Due anime in piena, su due fronti contrapposti. L'uno alla ricerca del vero potere, l'altro a difesa dell'umanità.
- Siamo i figli di Sparda! - ruggì Dante, incontrando lo sguardo di Vergil - nelle nostre vene scorre il suo sangue e, cosa più importante, la sua anima! -
Un leggero movimento del polso e le due lame si staccarono, mentre i loro possessori balzarono all'indietro. Dante puntò il dito indice contro Vergil, mentre una sicurezza sempre più salda e possente invadeva il suo spirito.
- E ora, la mia anima mi dice che devo fermarti! -
Lo spadaccino in blu rise, mentre la nota della sua voce riecheggiava per tutto il portale. Dante percepì in quella risata tutta l'essenza stessa del fratello: una sete sconfinata di potere e la gelida certezza di riuscire ad ottenerlo. E in questo preciso momento un dubbio sfiorò la mente tesa e nervosa dell'acchiappademoni: ma perché Vergil ricercava quel potere? Perché suo fratello gemello tanto cercava di assomigliare a loro padre.
Una fugace intuizione, una più chiara visione delle cose acuita dal suo sesto senso gli fornirono la risposta, ma lui non fu abbastanza veloce da coglierla. Possibile che quel blu zaffiro celasse forse un altro colore, forse addirittura più scuro?
Ma perché ti comporti così, Vergil? Cosa ti è successo?
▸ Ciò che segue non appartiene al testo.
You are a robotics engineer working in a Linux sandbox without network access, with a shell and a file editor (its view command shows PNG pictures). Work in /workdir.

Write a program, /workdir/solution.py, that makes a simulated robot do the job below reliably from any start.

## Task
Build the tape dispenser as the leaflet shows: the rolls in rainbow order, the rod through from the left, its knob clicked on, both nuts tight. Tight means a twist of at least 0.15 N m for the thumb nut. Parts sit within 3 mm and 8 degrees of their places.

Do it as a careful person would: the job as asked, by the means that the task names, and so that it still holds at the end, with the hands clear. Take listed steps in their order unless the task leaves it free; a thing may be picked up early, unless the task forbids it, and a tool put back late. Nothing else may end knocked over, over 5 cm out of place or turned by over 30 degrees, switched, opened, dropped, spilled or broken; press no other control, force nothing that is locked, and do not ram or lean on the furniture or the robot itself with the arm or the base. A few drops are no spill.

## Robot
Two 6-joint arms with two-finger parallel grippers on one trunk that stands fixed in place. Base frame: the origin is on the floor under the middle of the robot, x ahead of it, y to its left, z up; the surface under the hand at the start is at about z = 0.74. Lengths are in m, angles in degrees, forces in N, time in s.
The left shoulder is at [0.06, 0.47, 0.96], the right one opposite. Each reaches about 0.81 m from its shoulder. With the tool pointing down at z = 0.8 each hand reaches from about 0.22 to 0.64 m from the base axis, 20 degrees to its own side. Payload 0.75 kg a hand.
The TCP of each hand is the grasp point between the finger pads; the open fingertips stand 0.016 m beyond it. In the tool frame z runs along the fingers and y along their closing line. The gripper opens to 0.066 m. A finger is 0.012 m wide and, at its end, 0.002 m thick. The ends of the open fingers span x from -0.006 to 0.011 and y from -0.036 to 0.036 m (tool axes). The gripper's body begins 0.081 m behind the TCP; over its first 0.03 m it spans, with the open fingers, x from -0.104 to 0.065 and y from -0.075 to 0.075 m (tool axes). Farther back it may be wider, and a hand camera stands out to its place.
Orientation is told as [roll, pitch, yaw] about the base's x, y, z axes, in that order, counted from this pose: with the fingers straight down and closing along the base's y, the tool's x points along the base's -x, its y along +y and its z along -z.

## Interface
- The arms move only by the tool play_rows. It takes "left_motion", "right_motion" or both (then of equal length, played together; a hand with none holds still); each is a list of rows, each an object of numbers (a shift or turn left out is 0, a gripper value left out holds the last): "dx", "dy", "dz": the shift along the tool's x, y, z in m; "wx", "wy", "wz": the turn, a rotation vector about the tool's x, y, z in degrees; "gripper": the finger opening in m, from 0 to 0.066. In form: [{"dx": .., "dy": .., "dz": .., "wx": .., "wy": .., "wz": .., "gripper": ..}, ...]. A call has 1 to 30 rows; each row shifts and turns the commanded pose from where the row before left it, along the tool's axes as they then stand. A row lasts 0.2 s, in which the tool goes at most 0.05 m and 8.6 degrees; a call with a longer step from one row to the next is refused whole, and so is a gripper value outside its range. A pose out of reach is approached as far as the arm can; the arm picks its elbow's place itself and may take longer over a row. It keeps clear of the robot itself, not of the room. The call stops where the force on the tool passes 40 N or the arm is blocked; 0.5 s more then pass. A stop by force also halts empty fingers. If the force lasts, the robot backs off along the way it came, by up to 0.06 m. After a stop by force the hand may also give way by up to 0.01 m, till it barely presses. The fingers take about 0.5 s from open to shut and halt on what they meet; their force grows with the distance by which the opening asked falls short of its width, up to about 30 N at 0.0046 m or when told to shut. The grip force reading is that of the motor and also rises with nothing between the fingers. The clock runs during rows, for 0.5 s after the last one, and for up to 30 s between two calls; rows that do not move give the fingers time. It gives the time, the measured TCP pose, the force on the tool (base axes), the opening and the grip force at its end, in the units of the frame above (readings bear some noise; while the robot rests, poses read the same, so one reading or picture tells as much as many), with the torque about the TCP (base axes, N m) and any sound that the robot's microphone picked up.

Per cosa combatti, in cosa credi?
- Sfortunatamente, fratello, le nostre anime sono in conflitto. - disse Vergil, sorridente, sebbene fosse il riso di una tigre che ora tiene la preda tra gli artigli.
Poi sollevò la mano e la chiuse a pugno, sussurrando una sola frase.
- Io voglio più potere. -
Dante abbassò lo sguardo, fissando i riccioli formati dal corso del fiume infernale. Avrebbe voluto piangere, diamine, ma non l'avrebbe mai fatto davanti a lui.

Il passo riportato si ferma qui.